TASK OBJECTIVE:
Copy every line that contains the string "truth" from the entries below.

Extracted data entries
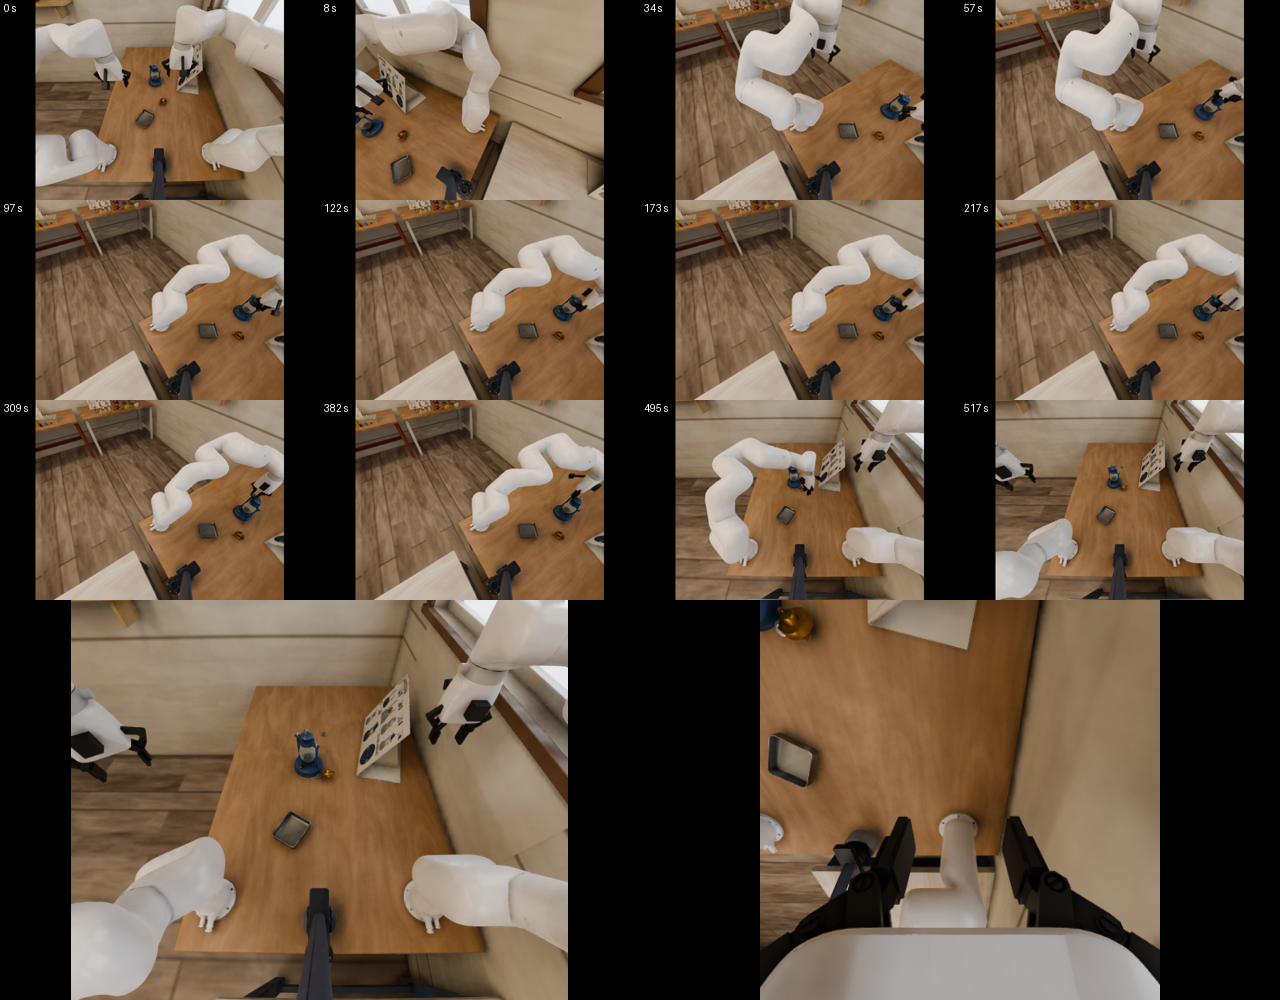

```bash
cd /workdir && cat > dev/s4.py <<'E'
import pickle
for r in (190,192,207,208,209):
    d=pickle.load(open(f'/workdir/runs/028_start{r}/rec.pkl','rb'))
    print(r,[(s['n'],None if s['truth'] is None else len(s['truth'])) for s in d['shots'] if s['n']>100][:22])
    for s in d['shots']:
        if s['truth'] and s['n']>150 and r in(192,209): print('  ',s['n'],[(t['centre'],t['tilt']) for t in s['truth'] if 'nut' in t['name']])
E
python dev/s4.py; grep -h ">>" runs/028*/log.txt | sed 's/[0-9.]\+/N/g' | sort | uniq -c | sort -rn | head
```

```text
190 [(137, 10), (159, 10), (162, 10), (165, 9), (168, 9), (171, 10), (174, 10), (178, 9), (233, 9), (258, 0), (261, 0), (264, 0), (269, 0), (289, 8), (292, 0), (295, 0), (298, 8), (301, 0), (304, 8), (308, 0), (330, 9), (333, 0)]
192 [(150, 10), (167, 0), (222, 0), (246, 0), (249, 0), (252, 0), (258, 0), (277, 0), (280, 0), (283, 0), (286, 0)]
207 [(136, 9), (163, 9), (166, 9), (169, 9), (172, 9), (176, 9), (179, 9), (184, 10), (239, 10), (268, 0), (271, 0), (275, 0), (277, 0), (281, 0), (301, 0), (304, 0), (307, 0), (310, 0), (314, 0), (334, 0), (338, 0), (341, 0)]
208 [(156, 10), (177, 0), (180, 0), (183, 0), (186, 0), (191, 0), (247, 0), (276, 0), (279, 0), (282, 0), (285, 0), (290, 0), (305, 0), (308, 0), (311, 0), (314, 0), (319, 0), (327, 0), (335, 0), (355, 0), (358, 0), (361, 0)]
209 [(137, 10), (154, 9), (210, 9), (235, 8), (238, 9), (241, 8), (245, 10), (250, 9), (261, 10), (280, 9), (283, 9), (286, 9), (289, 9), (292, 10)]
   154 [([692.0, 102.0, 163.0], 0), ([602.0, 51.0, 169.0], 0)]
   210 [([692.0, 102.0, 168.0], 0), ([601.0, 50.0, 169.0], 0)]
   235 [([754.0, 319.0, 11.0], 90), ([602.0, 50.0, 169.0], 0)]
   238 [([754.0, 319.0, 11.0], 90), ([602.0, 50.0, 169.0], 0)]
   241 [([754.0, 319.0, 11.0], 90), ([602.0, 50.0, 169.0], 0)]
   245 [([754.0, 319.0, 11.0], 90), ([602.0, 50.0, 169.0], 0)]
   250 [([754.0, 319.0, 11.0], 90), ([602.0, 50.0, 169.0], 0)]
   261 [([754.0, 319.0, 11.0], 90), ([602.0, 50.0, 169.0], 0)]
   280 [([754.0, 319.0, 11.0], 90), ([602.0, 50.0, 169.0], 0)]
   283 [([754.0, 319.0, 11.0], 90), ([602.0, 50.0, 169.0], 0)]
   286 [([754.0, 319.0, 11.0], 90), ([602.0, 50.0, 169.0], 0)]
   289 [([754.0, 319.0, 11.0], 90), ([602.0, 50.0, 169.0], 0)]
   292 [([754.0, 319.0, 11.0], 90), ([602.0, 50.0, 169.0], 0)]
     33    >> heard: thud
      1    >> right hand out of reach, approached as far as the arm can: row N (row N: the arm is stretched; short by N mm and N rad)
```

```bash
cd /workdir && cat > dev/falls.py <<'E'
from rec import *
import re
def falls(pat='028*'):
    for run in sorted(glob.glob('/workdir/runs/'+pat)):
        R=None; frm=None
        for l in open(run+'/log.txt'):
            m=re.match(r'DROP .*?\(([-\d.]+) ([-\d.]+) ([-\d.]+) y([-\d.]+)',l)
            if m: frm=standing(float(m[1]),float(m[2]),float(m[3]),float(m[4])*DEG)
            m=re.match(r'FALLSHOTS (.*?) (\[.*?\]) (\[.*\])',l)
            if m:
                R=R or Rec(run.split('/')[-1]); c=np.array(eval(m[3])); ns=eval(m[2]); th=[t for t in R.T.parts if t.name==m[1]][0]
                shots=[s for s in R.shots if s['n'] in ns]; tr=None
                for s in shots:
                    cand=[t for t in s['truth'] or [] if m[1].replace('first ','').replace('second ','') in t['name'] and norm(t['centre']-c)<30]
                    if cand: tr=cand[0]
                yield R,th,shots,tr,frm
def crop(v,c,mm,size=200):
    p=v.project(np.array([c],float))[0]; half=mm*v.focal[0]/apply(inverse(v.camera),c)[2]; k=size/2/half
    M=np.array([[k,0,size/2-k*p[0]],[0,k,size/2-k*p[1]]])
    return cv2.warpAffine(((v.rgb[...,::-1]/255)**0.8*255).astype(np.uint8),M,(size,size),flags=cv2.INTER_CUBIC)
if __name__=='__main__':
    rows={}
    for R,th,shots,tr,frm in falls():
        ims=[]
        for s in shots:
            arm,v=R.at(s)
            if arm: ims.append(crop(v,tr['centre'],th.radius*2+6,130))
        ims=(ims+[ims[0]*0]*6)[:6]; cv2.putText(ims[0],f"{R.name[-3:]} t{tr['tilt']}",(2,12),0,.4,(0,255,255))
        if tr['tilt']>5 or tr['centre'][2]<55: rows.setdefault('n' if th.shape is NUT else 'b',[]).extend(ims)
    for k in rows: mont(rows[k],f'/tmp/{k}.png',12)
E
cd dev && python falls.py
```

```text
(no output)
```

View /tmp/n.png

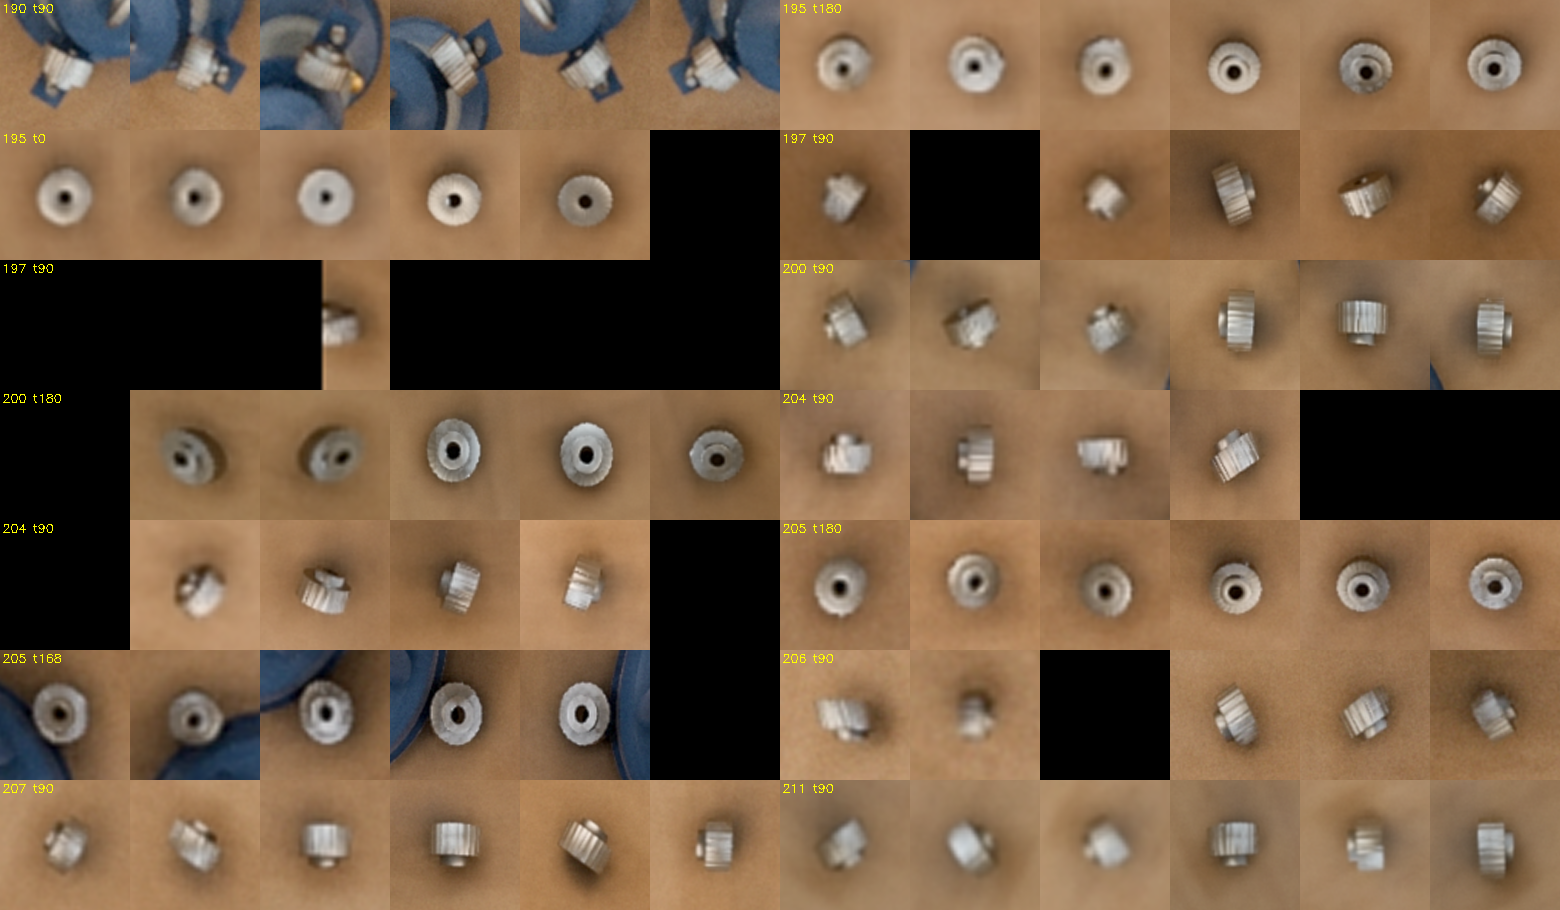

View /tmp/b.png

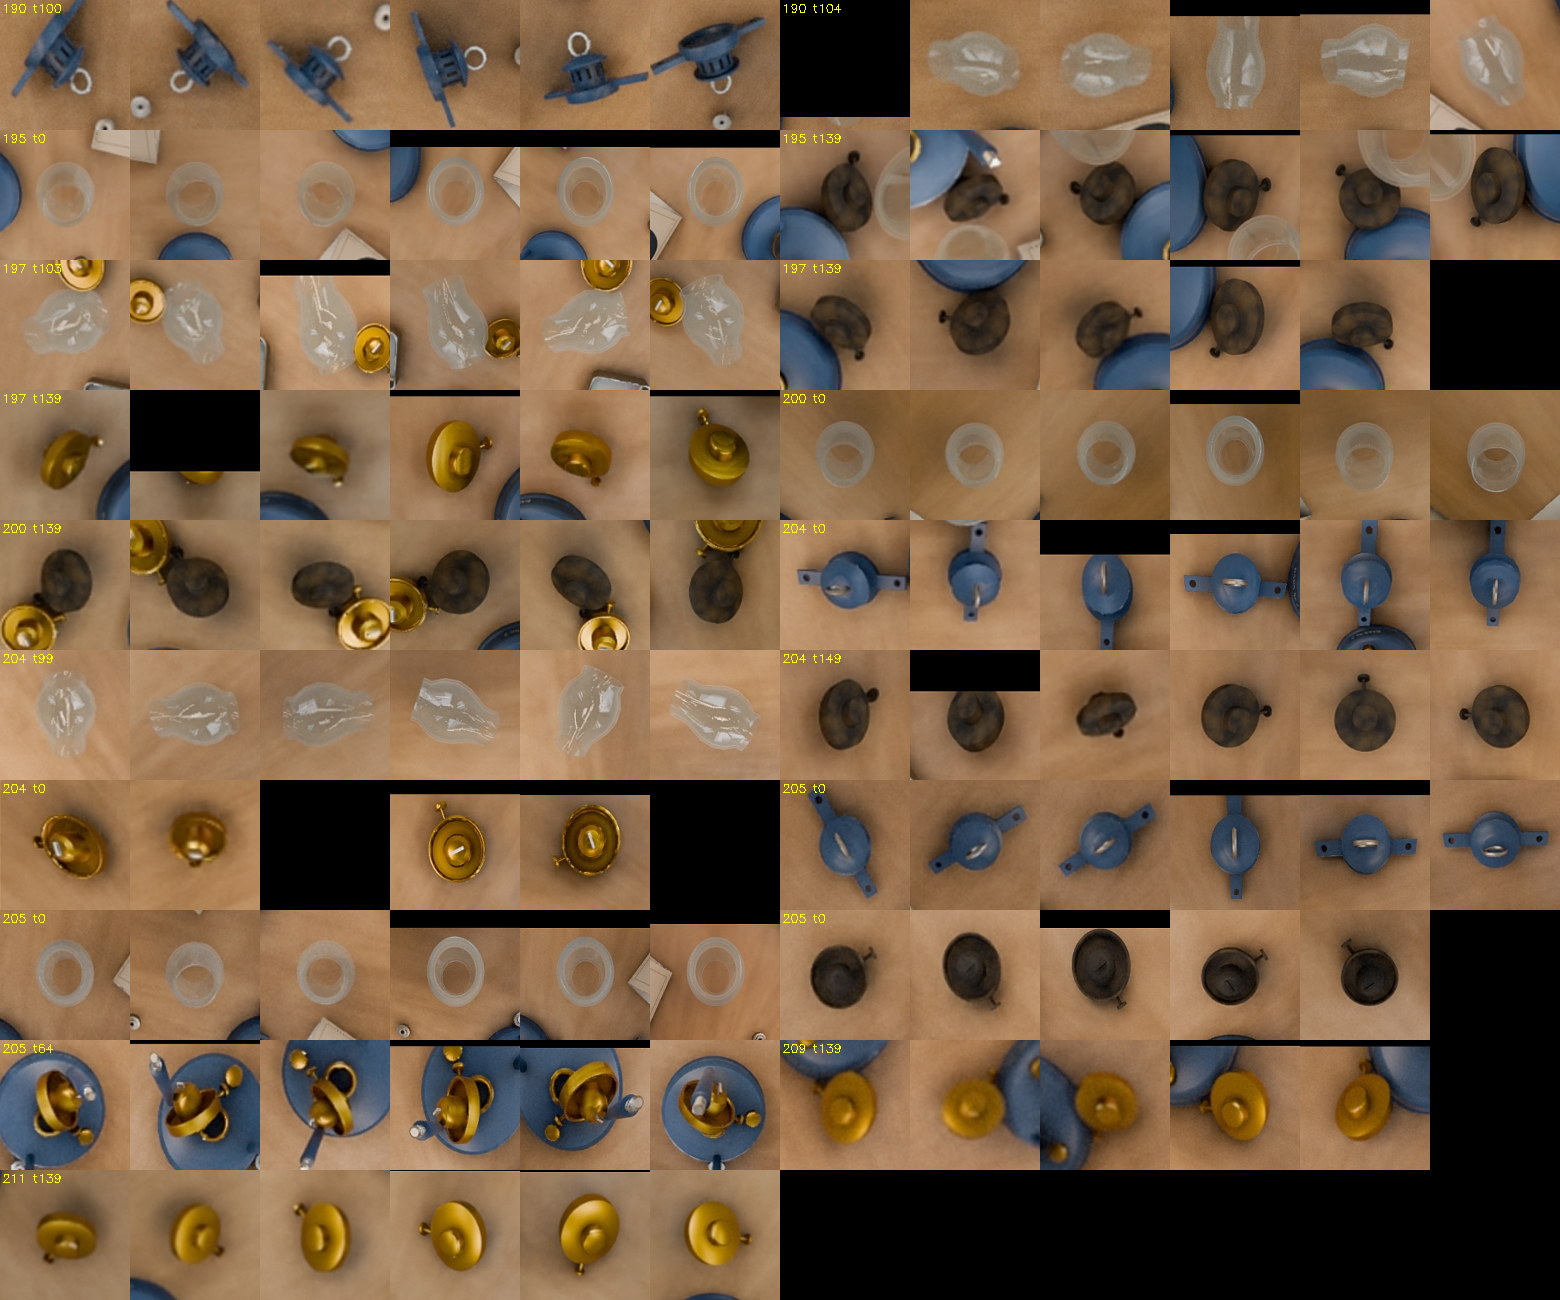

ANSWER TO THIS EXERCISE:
    print(r,[(s['n'],None if s['truth'] is None else len(s['truth'])) for s in d['shots'] if s['n']>100][:22])
        if s['truth'] and s['n']>150 and r in(192,209): print('  ',s['n'],[(t['centre'],t['tilt']) for t in s['truth'] if 'nut' in t['name']])
                    cand=[t for t in s['truth'] or [] if m[1].replace('first ','').replace('second ','') in t['name'] and norm(t['centre']-c)<30]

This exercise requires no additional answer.